Una nuova area del cervello è implicata nei meccanismi alla base dell’insorgenza del morbo di Alzheimer. Il risultato dell’ultima ricerca, pubblicato sul Journal of Alzheimer’s Disease, potrebbe rivoluzionare il modo di trattare il morbo di Alzheimer e rappresentare anche un passo significativo nelle modalità di diagnosi di questa malattia neurologica. Ne parliamo con la professoressa Michela Matteoli, responsabile del Neurocenter di Humanitas e direttore dell’Istituto di Neuroscienze del CNR.

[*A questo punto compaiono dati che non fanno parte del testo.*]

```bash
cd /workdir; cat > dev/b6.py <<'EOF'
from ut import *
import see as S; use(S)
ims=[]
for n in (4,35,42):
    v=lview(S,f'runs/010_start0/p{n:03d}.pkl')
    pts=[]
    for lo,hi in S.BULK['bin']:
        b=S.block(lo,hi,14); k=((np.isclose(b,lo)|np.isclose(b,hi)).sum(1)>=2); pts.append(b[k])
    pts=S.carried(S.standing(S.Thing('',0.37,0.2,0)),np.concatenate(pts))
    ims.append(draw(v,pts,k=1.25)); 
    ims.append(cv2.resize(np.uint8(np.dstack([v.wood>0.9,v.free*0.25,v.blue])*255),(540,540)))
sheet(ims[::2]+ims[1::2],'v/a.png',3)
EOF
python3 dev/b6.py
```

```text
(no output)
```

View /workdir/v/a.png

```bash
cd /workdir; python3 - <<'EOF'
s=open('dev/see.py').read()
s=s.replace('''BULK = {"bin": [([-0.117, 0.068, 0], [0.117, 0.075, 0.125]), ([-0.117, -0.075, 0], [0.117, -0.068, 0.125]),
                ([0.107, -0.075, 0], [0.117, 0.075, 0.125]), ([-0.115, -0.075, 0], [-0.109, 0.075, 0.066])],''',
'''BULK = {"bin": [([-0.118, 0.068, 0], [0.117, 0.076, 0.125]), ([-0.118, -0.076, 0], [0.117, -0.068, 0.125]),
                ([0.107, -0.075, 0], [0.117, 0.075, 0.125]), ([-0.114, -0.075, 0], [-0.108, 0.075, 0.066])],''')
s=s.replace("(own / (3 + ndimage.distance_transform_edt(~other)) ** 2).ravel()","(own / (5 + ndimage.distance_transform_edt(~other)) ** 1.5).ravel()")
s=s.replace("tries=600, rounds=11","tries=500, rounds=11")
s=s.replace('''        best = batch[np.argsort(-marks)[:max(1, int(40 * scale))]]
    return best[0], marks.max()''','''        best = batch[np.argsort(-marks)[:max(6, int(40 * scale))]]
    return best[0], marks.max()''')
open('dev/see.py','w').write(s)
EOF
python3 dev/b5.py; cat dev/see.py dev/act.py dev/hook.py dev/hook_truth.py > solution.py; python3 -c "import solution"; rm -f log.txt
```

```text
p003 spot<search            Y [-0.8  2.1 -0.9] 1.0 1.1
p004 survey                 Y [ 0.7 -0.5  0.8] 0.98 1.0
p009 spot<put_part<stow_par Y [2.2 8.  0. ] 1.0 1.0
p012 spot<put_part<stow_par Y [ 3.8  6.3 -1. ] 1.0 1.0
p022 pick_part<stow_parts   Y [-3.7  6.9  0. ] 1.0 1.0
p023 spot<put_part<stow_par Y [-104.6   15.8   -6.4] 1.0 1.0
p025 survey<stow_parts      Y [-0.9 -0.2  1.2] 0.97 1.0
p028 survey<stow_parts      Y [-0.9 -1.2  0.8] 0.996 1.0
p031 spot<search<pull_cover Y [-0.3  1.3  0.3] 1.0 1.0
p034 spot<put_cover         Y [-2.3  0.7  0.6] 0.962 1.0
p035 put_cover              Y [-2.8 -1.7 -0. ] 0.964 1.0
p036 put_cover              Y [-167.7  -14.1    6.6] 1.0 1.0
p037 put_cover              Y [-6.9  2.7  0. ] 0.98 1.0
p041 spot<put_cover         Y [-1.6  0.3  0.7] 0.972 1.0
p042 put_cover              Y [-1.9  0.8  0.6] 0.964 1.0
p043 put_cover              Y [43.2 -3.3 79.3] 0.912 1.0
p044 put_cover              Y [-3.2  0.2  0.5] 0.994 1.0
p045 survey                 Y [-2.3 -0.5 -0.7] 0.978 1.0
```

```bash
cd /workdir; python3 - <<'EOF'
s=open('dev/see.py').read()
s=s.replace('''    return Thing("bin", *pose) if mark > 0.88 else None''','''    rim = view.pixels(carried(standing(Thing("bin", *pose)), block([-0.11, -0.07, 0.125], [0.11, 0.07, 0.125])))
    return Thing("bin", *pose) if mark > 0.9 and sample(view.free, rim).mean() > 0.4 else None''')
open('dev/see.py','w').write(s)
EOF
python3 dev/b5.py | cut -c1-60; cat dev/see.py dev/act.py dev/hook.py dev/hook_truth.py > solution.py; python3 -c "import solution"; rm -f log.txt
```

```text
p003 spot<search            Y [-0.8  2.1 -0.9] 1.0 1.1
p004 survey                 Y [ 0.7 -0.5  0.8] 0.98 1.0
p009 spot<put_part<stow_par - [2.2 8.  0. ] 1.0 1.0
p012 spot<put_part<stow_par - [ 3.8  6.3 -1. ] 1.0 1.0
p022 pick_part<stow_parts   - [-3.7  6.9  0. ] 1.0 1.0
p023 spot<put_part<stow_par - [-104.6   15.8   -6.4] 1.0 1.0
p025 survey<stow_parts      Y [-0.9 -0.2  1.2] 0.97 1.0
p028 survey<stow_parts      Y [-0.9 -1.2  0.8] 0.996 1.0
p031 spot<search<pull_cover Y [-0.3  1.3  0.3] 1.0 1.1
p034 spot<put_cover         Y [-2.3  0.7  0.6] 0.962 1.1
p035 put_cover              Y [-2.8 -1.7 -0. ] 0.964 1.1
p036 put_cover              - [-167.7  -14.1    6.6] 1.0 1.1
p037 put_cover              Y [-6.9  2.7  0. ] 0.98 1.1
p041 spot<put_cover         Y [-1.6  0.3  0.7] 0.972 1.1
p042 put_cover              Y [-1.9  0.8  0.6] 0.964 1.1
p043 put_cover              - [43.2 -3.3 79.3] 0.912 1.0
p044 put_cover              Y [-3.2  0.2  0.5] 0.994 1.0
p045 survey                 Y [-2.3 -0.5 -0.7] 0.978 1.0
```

Lo studio e i suoi risultati pubblicati sul Journal of Alzheimer’s Disease
Per la prima volta in uno studio su pazienti, è stato scoperto dagli scienziati italiani il ruolo chiave di una piccola regione cerebrale, l’area tegumentale ventrale, nella malattia di Alzheimer. Se questa area (deputata al rilascio di una importante molecola ‘messaggera’ del cervello, la dopamina) funziona poco, ne risente il ‘centro’ della memoria, l’ippocampo, e di conseguenza anche la capacità di apprendere e ricordare. Resa nota sul Journal of Alzheimer’s Disease, la scoperta potrebbe rivoluzionare sia la diagnosi precoce, sia le terapie per questa forma di demenza, spostando l’attenzione su farmaci che stimolano il rilascio di dopamina. Autrice dello studio è Annalena Venneri, dello Sheffield Institute for Translational Neuroscience (SITraN) in Gran Bretagna, spiega: “La nostra scoperta indica che se l’area tegmentale-ventrale (VTA) non produce la corretta quantità di dopamina per l’ippocampo, questo non funziona più in modo efficiente e la formazione dei ricordi risulta compromessa”. Si tratta del primo studio al mondo che dimostra questo collegamento negli esseri umani.
Il commento di Humanitas
“Lo studio appena pubblicato su Journal of Alzheimer’s Disease conferma sull’uomo quanto già dimostrato un anno fa su modelli preclinici da un gruppo di ricercatori del Campus Biomedico e dell’Irccs Santa Lucia e pubblicato su Nature Communication – ha detto la Prof.ssa Matteoli -. I ricercatori, guidati dal Prof. D’Amelio, avevano scoperto, nel topo, una relazione tra la morte dei neuroni dell’area tegmentale ventrale, area in cui si produce la dopamina, e il cattivo funzionamento dell’ippocampo, l’area deputata alla formazione dei ricordi. Questi due studi hanno aperto la strada a sperimentazioni cliniche che valutino se farmaci ‘agonisti-dopaminergici’, che promuovono cioè l’attivazione delle vie della dopamina, siano in grado di stimolare la plasticità cerebrale e quindi la conservazione delle facoltà cognitive quando somministrati a pazienti con malattia di Alzheimer”.